For the past week or so, the Portland restaurant scene was abuzz with news of an impending Los Angeles Times spread about the city’s surviving—and thriving—restaurant and food cart world.
Debuting on the front of the LA Times food section today, a piece by local food writer Jordan Michelman outlined the innovation of several restaurants and food carts that, in response to the pandemic and accompanying lockdown, were able to, alchemy-like, turn those challenges into statement-making food destinations.
Unfortunately, it’s behind a paywall, but all six will be very familiar to any local foodie.
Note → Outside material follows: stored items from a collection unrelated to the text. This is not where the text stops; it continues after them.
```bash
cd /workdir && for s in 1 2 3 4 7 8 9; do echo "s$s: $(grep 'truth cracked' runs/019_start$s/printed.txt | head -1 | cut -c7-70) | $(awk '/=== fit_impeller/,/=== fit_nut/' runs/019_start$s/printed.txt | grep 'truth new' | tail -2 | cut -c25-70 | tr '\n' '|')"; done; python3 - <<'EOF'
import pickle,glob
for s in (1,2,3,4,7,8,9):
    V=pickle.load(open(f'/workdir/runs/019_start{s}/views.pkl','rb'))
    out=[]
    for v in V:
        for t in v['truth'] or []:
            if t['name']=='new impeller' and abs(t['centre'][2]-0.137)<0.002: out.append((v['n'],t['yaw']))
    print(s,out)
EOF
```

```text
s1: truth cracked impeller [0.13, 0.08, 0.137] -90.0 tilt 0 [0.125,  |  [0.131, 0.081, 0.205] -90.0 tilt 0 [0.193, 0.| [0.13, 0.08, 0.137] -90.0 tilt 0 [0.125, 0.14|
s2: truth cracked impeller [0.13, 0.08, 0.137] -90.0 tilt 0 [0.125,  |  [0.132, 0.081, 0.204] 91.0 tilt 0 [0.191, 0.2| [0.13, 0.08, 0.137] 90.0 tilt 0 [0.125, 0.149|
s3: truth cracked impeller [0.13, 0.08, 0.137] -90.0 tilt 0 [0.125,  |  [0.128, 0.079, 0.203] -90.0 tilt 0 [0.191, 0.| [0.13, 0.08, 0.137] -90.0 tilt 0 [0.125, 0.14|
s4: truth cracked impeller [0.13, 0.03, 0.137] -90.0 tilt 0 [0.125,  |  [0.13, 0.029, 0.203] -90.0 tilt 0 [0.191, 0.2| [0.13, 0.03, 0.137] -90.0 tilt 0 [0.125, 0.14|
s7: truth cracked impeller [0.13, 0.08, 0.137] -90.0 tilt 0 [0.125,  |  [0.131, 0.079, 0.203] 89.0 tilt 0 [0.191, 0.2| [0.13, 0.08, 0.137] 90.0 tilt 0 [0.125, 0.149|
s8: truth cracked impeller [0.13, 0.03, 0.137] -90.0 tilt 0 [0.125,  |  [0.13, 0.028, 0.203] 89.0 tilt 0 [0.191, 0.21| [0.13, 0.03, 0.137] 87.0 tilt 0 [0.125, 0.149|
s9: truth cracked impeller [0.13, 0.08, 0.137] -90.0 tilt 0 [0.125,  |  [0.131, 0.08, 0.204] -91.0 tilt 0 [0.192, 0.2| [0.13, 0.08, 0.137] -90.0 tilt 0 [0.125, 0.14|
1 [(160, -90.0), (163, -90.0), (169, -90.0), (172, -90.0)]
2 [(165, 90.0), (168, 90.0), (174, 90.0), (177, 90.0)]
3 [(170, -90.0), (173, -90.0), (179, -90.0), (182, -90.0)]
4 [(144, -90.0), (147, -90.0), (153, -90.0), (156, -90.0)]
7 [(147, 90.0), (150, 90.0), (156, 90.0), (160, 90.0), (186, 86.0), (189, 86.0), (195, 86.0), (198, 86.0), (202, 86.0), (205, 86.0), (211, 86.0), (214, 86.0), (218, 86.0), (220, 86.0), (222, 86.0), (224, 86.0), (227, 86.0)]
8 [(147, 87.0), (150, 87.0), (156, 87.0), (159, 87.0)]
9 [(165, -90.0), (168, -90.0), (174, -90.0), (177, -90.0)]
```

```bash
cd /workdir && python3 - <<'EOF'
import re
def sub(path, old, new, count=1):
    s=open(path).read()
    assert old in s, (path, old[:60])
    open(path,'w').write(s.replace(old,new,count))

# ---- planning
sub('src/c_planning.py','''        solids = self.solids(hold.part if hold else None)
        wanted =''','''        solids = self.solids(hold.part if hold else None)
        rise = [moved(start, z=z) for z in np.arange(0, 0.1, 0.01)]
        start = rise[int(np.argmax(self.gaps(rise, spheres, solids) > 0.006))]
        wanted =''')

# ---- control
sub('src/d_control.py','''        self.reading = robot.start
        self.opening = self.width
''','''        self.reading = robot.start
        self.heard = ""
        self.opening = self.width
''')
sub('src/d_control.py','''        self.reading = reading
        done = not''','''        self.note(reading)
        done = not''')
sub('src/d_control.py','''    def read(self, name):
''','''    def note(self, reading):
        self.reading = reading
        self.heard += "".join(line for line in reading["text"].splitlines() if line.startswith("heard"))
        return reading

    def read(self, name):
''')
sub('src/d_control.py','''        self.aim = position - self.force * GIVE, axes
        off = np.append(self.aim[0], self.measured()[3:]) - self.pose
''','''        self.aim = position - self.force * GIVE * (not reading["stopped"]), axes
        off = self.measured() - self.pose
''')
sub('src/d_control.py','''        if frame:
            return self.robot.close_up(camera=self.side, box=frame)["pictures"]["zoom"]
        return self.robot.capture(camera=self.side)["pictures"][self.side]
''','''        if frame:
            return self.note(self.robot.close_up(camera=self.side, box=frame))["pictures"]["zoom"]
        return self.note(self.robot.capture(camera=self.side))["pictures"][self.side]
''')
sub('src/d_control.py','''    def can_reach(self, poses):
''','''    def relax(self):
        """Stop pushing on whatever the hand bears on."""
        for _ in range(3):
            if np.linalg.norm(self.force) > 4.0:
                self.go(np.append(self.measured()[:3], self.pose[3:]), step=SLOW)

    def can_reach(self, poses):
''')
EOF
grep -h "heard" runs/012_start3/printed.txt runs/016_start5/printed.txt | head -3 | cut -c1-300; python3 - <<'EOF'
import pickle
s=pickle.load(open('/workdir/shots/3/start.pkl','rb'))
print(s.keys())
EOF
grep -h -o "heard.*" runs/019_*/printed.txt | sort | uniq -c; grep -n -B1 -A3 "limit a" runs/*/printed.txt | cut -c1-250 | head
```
Of the picks—Republica, Mama Dut, Ruthie’s, Lazy Susan, Flying Fish and Oma’s Hideaway—none were a surprise. These are doubtless some of Portland’s most talked-about restaurants right now. But Michelman—who won a James Beard Award in 2020 for a piece arguing that seltzer would soon be surpassed by mineral water—managed to draw a satisfying thread through the roundup of each eatery subject’s persistence, despite lockdown and, in many cases, expansion. The most extreme of those was chef Thuy Pham, who actually started Mama Dut during pandemic lockdown after no longer being able to work as a hairdresser.
We all knew about that, but it’s nice that LA. also knows that now. Come get some vegan pandan barbecue bun, LA.
Seeing as the LA Times is the fourth-largest paper in the nation, you may want to visit your favorites of those six before they’re overrun by Californians.